He Otto have his facts straight!

Dear Editor:

In a letter earlier this year, Otto Hottendorf asserts, “Scientists claim that the universe was created by the Big Bang, which was a very great light, created by God.” By the way he words it, he makes it sound as if scientists claim that God created the Big Bang and the universe, which is absurd. Scientists claim the universe was created by the Big Bang. Scientists do not claim, as a group, that God created the Big Bang. Otto takes an widely accepted scientific theory, ends the sentence with the religious interpretation, and concludes that the scientific theory “proves” the theistic one as a matter of fact.

Otto says, “With each particle of matter, there is an antiparticle.” Wrong. There’s less of it than normal matter. There’s only an antiparticle for every charged particle, like protons and electrons. Neutrons have no charge, and no antiparticle counterpart. Stephen Hawking proved this years ago. Otto is confusing particles with matter. Charged particles do have antiparticles, but not when they come together to form solid objects.

Otto says, “When God created the Big Bang, God did it out of nothing.” If he’s referring to the Biblical story, he’s right. If he’s talking about the Big Bang, then he’s wrong. All the matter in the universe is the same amount prior to the Big Bang. It was simply condensed into an infinitesimal point of infinite mass/energy.

He says, “M + -M = 0.” Wrong. M + -M equals energy. They’re not the same thing.

He says, “All of the matter created in the universe went forward in time/space, and all of the antimatter went backward in anti-time-antispace, which is the reason the antimatter can’t be found.” That antimatter “can’t be found” is silly. It didn’t “go backward in anti-time-antispace,” nor is there even such a thing as “anti-space.” Matter can only move forward in time in our universe. There’s a lack of matter in space, as in a vacuum, but not “anti-space.” Antimatter exists where there’s no normal matter, as in outer space, and scientists have created it in labs.

Otto says, “When matter travels at the speed of light, there is no passage of time.” Wrong. Time does pass at the speed of light. It simply passes at a rate relative to the observer, hence the term relativity. This is because speed and gravity alter the flow of time. The faster you travel, the slower time passes. Caroll Alley, Professor of Physics at the University of Maryland, tested this in 1975 with two synchronized clocks, one on a plane, one on the ground. After the 15-hour flight, the plane’s clock was 50 millionths of a second ahead of the ground clock. Otto twists this around to mean that time doesn’t pass at all.

Otto says, “When Einstein solved relativity, he discovered the universe was expanding” First, Einstein didn’t solve relativity, he discovered it. Second, Einstein believed the universe was static, not expanding. Edwin Hubble discovered the expansion of the universe, and it was his discovery of the Doppler Effect, not relativity, that led to this.

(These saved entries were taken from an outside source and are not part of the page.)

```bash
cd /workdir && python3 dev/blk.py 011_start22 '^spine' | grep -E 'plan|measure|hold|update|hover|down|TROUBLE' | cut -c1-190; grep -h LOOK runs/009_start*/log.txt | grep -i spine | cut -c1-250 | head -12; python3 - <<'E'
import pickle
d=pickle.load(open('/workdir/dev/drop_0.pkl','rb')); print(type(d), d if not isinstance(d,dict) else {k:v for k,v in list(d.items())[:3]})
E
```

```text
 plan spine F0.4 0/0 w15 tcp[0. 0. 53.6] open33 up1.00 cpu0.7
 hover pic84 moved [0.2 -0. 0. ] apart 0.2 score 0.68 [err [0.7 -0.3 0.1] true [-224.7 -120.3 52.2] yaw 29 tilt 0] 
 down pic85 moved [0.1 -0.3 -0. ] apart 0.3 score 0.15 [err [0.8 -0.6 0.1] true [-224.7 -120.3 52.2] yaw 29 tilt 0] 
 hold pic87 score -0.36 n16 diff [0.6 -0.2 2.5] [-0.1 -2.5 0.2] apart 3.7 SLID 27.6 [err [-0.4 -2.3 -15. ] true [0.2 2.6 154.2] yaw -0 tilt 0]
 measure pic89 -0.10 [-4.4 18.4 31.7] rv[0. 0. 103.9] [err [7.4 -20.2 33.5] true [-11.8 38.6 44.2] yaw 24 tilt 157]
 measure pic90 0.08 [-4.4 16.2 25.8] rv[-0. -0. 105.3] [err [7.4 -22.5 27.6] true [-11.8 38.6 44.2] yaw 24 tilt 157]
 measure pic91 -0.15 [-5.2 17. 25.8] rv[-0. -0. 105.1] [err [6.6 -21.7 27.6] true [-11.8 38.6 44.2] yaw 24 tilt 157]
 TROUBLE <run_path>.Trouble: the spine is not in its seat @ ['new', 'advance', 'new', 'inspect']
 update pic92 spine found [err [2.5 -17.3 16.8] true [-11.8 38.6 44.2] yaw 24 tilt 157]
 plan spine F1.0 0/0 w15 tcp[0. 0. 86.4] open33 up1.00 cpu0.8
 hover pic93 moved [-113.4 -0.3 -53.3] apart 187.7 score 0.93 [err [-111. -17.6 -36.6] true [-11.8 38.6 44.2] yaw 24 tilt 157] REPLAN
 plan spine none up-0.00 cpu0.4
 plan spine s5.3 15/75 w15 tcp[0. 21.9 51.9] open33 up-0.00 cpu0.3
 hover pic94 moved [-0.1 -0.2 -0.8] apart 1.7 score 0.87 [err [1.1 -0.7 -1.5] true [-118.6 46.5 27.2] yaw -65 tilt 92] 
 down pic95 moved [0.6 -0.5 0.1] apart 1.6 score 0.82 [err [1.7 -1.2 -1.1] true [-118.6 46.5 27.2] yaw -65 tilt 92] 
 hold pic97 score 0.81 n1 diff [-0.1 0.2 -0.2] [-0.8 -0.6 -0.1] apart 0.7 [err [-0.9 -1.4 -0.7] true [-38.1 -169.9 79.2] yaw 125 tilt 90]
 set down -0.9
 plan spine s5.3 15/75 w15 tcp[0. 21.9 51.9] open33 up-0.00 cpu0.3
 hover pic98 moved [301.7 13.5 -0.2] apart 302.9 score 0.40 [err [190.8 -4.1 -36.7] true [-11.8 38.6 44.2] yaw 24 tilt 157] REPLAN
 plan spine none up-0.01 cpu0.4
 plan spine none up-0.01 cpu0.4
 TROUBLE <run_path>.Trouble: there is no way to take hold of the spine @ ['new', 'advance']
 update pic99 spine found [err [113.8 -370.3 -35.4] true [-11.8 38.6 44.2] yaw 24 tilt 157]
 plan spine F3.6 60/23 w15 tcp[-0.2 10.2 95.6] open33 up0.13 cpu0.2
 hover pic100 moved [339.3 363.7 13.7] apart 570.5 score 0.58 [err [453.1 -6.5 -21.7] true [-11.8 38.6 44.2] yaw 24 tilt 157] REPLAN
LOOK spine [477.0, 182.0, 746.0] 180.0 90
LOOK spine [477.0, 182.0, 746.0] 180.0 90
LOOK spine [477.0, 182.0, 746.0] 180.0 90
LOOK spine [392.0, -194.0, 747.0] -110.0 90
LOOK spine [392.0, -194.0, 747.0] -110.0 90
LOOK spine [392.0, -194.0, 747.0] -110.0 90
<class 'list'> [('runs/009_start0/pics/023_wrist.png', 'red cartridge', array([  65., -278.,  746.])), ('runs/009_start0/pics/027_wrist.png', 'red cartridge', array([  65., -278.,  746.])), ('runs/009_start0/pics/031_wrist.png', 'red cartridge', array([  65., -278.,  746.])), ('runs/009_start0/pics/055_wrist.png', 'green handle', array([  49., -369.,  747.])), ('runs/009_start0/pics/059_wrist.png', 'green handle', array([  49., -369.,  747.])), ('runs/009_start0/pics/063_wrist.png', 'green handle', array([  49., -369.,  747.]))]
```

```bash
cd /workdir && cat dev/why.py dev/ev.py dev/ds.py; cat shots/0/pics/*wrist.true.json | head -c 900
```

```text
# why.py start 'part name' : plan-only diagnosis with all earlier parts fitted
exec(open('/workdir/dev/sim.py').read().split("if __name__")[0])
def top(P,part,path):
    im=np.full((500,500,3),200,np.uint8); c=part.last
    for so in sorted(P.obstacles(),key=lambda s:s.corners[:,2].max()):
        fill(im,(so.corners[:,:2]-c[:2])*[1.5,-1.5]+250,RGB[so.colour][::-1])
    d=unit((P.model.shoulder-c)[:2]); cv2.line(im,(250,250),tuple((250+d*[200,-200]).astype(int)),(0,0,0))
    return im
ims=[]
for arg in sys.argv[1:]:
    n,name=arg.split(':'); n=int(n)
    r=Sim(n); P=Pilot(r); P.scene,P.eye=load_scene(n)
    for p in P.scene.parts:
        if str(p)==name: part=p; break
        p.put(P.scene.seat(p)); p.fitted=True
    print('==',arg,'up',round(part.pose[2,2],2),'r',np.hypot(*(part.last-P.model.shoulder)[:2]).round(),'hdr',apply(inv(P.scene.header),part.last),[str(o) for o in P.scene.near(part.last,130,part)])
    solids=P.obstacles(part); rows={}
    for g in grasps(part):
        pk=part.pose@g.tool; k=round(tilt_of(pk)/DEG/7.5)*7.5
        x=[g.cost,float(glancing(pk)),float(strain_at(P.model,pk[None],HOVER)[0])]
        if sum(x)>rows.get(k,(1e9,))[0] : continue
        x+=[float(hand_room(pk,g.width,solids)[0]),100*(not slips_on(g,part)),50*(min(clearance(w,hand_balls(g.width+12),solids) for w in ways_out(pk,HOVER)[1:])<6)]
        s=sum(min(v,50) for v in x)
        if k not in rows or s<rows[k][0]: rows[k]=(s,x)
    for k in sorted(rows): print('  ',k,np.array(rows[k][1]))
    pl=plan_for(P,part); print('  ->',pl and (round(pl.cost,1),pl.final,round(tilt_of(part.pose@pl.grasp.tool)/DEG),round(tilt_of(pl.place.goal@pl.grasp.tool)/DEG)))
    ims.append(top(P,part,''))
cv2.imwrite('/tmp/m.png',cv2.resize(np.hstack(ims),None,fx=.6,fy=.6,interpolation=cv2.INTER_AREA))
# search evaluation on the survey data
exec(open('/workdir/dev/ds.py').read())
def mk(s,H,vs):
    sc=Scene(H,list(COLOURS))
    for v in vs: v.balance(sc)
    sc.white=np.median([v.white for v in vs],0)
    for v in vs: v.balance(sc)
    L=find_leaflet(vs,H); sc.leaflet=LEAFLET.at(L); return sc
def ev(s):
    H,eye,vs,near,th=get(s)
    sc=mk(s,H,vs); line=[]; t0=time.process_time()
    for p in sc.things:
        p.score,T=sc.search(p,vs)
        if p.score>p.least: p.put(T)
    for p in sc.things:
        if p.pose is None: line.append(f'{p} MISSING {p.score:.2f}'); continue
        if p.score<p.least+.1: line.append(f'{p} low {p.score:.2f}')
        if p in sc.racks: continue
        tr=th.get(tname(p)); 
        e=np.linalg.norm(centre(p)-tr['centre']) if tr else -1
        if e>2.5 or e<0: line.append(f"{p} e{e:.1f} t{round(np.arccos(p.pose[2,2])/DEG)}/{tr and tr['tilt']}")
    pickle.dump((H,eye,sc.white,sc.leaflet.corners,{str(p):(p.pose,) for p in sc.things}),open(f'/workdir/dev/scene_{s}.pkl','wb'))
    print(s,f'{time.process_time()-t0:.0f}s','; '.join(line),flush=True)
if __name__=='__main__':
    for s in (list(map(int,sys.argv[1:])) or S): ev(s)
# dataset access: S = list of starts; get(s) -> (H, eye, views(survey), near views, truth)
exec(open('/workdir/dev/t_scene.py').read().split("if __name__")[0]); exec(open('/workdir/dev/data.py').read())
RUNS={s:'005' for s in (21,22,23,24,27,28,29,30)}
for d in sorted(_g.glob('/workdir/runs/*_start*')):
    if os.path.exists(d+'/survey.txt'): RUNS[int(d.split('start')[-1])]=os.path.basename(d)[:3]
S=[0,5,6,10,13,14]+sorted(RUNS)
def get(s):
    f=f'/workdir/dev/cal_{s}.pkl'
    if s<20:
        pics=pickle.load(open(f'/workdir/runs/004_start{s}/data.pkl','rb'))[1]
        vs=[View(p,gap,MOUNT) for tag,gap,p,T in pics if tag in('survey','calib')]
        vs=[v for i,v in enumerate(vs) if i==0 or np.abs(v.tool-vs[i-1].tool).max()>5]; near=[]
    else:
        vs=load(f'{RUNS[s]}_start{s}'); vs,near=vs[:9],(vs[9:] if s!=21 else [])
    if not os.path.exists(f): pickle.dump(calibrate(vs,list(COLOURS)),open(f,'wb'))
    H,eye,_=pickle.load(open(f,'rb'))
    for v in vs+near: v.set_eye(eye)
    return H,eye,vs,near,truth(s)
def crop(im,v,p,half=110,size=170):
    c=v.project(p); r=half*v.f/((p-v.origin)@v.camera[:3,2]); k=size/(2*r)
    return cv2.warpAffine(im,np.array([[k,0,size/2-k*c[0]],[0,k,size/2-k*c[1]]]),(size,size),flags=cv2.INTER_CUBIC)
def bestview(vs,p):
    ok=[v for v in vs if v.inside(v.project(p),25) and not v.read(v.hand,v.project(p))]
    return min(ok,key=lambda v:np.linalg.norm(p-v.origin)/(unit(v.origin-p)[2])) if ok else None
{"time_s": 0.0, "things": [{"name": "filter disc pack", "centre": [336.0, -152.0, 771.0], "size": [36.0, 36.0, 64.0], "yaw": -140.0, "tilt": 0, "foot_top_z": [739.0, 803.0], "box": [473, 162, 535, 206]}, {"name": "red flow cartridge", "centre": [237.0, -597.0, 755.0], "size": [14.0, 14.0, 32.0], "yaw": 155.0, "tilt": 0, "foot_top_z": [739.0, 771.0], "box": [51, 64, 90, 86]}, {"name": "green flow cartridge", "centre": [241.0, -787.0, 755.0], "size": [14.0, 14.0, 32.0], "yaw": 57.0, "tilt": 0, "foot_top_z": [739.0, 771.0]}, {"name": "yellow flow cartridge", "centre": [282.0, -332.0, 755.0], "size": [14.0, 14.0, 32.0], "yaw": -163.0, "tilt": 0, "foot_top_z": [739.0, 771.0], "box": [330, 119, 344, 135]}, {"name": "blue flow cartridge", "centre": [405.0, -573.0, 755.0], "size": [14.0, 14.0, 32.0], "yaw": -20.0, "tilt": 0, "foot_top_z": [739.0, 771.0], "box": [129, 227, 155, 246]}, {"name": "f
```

If you want to interpret Genesis literally, consider this: The Earth was created on the third day (Genesis 1: 9-13). If you interpret “six days” literally, then what did God use to measure the first two?

I don’t understand why some people feel the Bible not only contains truths, but that it’s “factually” true, and why literalists are so insistent on confusing spiritual truth with factual truth, as if by hijacking the word “fact,” as some do, that their beliefs are somehow given greater validation.

Scientific reasoning involves observation and conclusion, based on rational thinking, and repeat experiments that can be externally validated. Religion concerns itself with the philosophical, and moral underpinnings of humanity. The two are not in dispute, and both coexist peacefully. St. Augustus himself wrote that the “six days” should not be interpreted literally.

Pope John Paul II, in a 1996 address to the Pontifical Academy of Sciences in Rome, declared evolution as a fact of nature and noted that there is no war between science and religion, saying, “Consideration of the method used in diverse orders of knowledge allows for the concordance of two points of view which seem irreconcilable. The sciences of observation describe and measure with ever greater precision the multiple manifestations of life–while theology extracts–the final meaning according to the Creator’s designs.”

Science and religion exist for different reasons. To confuse the two is an insult to both.

The editors, not bothering to seek technical expertise to verify the scientific aspects of Otto’s letter, publish whatever letter passes their way, with no regard to the truth, despite their disclaimer that they reserve the right to use editor’s notes to clarify points raised in a letter. So much for accuracy in journalism.